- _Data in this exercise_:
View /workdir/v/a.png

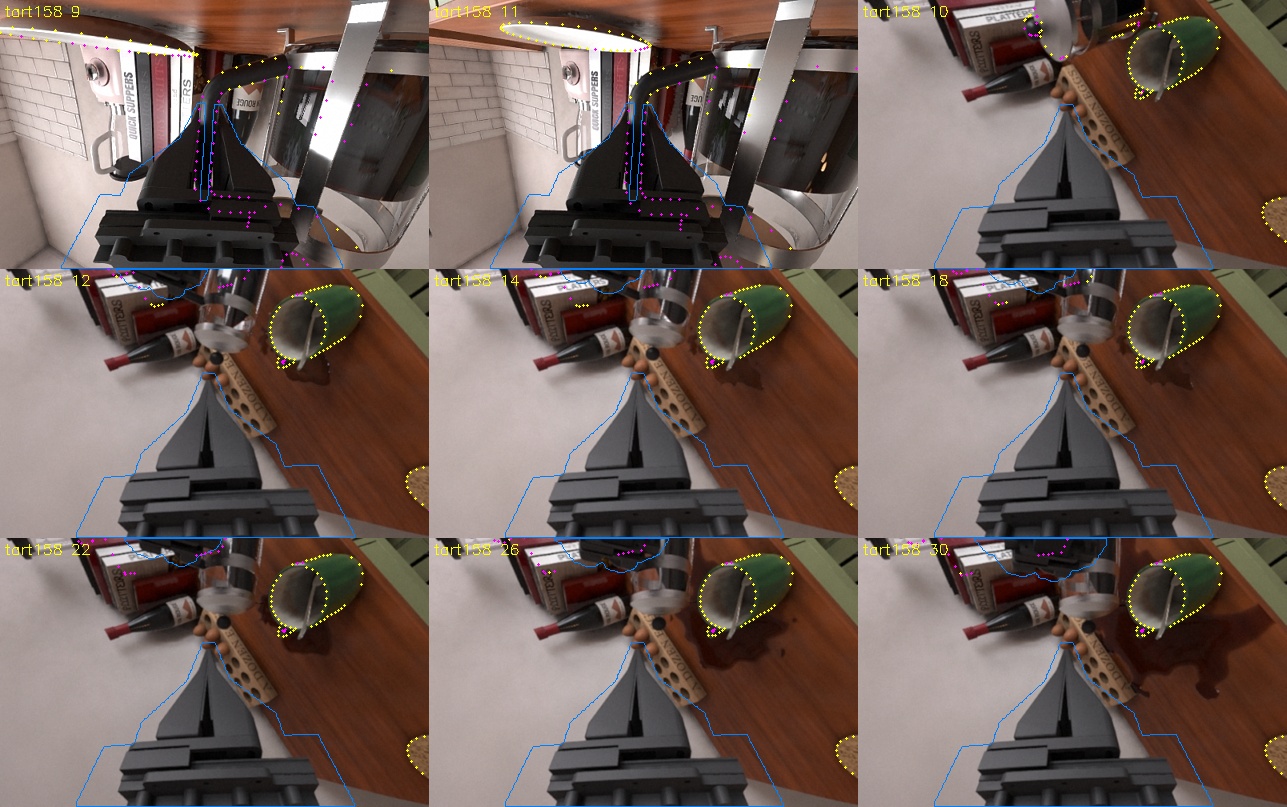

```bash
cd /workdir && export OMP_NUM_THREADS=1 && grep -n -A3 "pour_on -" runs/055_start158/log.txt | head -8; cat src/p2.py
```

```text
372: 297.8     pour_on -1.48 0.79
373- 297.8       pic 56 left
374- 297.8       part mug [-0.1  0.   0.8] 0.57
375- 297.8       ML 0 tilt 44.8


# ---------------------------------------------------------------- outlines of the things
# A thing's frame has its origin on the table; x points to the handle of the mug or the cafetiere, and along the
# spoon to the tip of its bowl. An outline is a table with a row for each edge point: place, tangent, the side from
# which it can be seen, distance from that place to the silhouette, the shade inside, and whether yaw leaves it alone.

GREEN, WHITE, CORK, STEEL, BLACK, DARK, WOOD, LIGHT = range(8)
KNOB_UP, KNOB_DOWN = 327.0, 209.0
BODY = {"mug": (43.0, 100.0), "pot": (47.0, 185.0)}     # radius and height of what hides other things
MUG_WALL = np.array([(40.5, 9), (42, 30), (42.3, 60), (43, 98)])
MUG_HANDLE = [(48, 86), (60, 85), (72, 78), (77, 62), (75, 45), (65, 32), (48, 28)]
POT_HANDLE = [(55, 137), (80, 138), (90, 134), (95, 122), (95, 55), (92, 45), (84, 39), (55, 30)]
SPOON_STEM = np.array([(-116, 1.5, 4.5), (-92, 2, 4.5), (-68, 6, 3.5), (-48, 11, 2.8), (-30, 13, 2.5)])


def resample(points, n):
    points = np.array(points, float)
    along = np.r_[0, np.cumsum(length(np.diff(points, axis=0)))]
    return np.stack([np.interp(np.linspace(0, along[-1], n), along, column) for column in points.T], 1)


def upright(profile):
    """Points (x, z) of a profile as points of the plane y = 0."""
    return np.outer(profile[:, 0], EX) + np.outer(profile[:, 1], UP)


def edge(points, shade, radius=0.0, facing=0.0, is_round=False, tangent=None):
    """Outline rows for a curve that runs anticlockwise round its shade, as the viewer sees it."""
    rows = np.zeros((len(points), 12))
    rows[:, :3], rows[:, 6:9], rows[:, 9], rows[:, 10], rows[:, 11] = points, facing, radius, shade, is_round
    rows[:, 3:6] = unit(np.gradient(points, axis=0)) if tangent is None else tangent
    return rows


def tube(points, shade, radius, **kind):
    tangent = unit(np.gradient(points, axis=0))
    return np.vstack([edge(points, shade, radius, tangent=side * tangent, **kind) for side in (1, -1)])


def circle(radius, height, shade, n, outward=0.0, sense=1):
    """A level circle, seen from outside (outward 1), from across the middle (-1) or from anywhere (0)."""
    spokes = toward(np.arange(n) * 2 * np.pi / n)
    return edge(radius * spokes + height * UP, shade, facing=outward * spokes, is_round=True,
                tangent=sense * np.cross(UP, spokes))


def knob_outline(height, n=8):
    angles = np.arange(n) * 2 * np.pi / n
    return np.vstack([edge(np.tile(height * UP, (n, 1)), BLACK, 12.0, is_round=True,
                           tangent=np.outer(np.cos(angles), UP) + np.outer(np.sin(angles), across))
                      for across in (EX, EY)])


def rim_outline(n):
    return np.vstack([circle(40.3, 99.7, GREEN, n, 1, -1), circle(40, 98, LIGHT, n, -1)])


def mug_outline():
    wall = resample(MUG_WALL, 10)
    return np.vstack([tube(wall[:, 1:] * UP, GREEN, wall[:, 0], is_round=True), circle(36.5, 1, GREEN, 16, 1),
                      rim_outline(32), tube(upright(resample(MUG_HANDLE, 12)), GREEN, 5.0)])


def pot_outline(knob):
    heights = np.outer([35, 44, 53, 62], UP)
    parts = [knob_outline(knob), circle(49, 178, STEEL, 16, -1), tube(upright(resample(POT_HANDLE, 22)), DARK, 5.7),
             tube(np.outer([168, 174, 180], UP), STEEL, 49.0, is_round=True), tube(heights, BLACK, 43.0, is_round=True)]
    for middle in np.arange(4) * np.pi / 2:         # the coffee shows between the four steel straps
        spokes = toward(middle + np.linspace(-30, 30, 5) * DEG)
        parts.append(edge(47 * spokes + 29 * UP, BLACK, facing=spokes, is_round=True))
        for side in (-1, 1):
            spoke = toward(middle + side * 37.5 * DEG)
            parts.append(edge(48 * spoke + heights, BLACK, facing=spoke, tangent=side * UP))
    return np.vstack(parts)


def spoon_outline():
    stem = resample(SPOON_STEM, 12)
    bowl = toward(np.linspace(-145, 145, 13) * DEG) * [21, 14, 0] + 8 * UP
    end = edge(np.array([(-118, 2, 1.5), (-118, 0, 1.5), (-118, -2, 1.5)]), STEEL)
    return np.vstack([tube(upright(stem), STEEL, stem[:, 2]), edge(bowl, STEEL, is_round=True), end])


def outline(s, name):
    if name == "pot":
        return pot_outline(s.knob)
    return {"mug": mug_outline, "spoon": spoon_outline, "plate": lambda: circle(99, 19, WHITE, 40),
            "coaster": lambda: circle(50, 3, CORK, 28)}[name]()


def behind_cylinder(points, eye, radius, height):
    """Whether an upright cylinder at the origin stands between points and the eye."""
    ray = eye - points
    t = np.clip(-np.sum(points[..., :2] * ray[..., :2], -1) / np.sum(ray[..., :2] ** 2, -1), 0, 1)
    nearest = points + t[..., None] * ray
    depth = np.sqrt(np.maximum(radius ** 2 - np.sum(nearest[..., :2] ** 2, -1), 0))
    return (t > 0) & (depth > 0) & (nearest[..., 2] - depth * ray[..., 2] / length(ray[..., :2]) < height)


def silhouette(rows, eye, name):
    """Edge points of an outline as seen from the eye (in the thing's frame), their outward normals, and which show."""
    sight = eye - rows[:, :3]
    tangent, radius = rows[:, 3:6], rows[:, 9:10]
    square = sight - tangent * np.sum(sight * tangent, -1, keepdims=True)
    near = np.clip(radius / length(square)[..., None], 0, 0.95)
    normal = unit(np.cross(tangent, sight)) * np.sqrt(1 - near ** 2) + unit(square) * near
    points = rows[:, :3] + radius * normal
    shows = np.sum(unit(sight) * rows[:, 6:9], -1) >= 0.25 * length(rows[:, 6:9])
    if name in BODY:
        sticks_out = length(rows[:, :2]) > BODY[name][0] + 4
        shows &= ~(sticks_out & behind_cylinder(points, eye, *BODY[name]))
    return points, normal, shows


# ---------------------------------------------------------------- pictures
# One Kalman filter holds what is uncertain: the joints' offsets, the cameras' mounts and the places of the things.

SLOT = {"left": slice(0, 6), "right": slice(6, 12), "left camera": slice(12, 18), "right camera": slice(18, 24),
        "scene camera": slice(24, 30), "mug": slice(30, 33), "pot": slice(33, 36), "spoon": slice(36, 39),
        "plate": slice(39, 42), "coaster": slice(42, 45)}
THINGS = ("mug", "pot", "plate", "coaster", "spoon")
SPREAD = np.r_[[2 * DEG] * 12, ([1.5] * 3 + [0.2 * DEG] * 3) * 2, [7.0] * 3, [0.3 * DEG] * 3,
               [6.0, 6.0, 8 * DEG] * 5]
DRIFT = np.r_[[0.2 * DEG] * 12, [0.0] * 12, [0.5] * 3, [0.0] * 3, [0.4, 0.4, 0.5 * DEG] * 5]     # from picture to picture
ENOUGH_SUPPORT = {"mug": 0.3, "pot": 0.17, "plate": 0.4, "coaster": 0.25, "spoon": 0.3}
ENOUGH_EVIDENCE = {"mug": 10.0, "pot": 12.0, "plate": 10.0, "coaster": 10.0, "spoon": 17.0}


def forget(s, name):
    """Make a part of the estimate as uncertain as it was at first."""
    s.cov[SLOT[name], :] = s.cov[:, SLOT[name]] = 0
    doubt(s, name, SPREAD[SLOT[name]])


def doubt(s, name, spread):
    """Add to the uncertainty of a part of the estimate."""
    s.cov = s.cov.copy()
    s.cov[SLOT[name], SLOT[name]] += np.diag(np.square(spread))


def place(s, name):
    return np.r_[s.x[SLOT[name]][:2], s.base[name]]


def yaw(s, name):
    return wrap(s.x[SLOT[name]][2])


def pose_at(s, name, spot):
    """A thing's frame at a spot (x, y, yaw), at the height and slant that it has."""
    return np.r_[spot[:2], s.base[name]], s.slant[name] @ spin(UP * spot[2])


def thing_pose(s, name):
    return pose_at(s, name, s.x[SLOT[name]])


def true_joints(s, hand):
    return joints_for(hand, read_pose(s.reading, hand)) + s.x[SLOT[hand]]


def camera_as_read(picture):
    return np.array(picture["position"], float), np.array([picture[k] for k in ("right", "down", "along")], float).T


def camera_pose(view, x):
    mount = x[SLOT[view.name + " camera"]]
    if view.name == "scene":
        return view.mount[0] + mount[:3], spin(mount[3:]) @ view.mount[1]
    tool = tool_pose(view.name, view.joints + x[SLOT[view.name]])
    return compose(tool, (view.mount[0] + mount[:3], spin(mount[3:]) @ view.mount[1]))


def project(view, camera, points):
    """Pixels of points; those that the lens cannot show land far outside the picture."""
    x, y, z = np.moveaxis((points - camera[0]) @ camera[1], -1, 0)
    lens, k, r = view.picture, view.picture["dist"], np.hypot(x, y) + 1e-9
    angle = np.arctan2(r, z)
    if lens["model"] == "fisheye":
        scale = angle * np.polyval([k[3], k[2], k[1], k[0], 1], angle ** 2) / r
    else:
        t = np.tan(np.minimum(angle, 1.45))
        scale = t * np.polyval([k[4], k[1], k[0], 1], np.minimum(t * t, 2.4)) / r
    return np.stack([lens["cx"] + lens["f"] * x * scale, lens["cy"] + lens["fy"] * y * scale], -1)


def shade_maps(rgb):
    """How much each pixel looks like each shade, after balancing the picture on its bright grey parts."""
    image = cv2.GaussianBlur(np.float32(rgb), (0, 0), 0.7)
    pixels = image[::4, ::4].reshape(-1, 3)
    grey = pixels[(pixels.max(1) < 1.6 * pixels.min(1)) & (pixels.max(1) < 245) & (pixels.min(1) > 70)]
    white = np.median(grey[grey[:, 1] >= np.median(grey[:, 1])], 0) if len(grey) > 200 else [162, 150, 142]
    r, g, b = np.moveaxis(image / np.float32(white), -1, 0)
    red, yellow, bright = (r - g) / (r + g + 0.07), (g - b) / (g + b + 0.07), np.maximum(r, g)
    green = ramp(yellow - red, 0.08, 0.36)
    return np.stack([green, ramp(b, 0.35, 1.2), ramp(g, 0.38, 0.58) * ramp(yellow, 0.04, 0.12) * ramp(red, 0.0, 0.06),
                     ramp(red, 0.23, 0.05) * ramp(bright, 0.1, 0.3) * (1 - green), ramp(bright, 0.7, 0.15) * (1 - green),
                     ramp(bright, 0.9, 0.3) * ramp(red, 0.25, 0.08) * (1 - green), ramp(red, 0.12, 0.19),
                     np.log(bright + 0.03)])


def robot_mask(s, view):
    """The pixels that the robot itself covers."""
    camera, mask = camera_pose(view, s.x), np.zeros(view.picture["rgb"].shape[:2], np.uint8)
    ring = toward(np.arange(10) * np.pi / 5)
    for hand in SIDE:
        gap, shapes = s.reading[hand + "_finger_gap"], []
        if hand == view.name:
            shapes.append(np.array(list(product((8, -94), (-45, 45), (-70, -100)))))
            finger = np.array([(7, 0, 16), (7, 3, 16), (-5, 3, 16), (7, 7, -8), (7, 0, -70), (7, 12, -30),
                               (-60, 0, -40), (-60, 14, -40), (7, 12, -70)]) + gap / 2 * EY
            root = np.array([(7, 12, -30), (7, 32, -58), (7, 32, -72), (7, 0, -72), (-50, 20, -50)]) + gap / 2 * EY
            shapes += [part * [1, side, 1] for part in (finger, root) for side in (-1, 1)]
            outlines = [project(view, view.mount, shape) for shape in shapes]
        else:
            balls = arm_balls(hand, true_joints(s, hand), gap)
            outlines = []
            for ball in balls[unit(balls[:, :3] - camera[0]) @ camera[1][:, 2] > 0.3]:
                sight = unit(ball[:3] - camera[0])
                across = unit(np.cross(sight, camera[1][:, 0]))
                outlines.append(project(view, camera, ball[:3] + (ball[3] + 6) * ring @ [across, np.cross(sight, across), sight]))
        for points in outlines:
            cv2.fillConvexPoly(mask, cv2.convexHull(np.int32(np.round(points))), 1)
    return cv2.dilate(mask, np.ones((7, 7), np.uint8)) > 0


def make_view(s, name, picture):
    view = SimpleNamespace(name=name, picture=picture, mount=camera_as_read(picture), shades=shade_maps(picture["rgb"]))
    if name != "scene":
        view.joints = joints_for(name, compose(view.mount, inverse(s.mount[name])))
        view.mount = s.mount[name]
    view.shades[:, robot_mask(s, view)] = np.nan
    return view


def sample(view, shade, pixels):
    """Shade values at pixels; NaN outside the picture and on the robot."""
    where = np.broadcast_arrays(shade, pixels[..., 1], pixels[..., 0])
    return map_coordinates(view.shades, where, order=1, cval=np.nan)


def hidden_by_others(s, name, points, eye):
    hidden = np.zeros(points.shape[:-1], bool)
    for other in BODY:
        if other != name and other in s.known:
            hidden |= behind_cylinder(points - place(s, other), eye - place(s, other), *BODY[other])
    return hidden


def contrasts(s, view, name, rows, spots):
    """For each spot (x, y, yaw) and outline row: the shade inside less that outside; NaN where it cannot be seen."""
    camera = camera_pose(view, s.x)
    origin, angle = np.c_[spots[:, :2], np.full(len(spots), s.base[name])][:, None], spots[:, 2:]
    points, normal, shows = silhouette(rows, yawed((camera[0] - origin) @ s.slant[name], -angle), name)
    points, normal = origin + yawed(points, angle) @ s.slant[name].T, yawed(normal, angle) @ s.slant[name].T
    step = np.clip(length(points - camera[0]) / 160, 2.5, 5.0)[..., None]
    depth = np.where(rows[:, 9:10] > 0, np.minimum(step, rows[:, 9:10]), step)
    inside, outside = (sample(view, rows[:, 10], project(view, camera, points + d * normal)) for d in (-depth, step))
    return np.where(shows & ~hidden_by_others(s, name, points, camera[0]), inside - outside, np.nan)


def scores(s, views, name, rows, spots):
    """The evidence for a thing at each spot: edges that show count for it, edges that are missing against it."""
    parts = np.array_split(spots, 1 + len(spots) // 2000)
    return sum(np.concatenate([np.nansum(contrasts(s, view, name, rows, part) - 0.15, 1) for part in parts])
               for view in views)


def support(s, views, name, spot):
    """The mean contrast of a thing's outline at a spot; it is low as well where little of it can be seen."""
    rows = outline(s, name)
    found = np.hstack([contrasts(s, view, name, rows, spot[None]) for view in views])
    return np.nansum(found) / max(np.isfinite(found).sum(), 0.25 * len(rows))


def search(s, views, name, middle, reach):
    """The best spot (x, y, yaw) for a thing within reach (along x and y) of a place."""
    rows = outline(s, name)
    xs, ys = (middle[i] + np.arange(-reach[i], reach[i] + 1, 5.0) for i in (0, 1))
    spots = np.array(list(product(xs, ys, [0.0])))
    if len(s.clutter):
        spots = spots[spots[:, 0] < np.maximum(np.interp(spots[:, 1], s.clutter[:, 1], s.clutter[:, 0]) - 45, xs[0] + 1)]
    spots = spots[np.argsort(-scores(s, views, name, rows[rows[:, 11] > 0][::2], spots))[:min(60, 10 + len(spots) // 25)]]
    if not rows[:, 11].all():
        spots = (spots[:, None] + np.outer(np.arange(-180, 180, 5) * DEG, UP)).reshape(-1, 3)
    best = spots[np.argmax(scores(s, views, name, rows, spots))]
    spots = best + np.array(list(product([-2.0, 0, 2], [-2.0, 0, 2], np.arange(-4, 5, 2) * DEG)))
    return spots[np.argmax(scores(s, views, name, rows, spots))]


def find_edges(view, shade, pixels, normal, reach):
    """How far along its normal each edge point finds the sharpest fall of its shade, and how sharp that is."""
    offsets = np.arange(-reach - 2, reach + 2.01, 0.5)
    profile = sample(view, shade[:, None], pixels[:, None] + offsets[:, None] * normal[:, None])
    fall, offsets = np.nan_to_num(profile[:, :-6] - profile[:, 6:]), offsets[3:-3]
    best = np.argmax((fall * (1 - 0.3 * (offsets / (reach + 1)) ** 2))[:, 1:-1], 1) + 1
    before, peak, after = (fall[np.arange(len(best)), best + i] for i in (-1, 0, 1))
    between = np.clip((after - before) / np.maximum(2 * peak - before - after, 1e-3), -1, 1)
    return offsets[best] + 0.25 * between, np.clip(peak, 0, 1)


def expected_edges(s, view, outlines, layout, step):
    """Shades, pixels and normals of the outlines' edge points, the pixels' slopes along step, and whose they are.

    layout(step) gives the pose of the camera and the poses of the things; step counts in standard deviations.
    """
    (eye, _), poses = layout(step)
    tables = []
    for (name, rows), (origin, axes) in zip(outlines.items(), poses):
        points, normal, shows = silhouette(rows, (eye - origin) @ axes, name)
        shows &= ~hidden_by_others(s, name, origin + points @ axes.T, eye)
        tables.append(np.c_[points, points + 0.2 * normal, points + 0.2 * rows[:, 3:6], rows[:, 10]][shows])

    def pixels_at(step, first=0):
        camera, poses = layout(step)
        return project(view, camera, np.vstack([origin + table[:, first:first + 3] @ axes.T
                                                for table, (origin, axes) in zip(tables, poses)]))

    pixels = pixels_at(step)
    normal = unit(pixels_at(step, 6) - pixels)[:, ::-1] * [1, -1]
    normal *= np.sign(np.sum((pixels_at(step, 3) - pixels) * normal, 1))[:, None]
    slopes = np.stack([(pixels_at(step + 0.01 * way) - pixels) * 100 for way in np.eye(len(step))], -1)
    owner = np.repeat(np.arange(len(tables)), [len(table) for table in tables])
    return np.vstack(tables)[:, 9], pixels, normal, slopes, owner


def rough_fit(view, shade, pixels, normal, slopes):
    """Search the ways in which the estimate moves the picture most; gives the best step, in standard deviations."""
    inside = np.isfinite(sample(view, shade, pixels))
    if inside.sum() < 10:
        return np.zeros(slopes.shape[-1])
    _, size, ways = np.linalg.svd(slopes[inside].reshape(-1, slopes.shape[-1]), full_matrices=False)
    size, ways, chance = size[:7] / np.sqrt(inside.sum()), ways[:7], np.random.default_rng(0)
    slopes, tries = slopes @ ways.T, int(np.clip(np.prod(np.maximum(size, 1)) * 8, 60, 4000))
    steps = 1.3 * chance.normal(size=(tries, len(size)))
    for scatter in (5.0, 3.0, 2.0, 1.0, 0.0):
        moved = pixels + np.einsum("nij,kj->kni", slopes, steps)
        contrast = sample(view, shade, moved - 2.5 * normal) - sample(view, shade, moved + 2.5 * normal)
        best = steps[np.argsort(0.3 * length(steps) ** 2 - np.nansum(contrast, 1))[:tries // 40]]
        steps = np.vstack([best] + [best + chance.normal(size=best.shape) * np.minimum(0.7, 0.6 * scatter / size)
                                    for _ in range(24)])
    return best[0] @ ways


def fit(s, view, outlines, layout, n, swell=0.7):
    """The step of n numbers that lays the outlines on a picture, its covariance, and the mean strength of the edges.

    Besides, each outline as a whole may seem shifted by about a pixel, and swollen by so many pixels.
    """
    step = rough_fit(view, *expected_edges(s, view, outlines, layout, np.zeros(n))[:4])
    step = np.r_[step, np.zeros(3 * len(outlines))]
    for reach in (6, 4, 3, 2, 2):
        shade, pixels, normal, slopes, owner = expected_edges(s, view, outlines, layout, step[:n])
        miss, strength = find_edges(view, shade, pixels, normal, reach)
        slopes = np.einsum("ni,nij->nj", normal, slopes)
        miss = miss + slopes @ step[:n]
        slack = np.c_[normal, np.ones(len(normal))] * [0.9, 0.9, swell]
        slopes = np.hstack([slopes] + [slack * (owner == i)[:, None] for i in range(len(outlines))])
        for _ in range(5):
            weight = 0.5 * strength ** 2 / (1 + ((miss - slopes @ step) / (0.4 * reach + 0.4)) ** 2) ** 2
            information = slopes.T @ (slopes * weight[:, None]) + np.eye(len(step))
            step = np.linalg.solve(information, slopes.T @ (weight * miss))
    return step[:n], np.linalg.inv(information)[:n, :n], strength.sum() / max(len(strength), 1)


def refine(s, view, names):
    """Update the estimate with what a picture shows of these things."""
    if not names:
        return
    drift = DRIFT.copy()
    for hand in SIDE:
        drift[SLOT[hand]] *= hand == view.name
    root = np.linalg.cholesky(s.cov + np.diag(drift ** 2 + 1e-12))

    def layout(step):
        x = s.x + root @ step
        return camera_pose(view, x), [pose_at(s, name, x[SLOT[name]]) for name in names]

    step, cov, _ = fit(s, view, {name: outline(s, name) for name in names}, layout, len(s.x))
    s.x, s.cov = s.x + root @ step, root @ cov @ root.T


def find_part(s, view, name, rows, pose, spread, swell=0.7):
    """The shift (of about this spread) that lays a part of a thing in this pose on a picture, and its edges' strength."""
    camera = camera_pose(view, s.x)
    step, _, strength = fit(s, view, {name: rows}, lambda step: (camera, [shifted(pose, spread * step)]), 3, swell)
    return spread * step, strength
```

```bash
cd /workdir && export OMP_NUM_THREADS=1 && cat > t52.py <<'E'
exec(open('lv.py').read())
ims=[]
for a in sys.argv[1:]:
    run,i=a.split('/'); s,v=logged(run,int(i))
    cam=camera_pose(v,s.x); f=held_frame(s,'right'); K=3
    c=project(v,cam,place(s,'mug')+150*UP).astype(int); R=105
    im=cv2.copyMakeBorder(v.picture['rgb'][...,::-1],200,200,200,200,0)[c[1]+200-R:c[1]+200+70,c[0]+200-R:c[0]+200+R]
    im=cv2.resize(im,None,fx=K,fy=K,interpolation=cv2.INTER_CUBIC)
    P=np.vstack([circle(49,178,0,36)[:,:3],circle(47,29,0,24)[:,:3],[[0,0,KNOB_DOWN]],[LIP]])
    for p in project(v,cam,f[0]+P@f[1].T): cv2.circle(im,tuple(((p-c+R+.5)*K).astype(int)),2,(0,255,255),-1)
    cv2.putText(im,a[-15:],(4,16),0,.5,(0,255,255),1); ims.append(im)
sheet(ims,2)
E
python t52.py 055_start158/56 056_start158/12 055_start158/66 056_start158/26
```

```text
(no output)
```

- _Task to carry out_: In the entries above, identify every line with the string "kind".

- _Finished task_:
def tube(points, shade, radius, **kind):
    return np.vstack([edge(points, shade, radius, tangent=side * tangent, **kind) for side in (1, -1)])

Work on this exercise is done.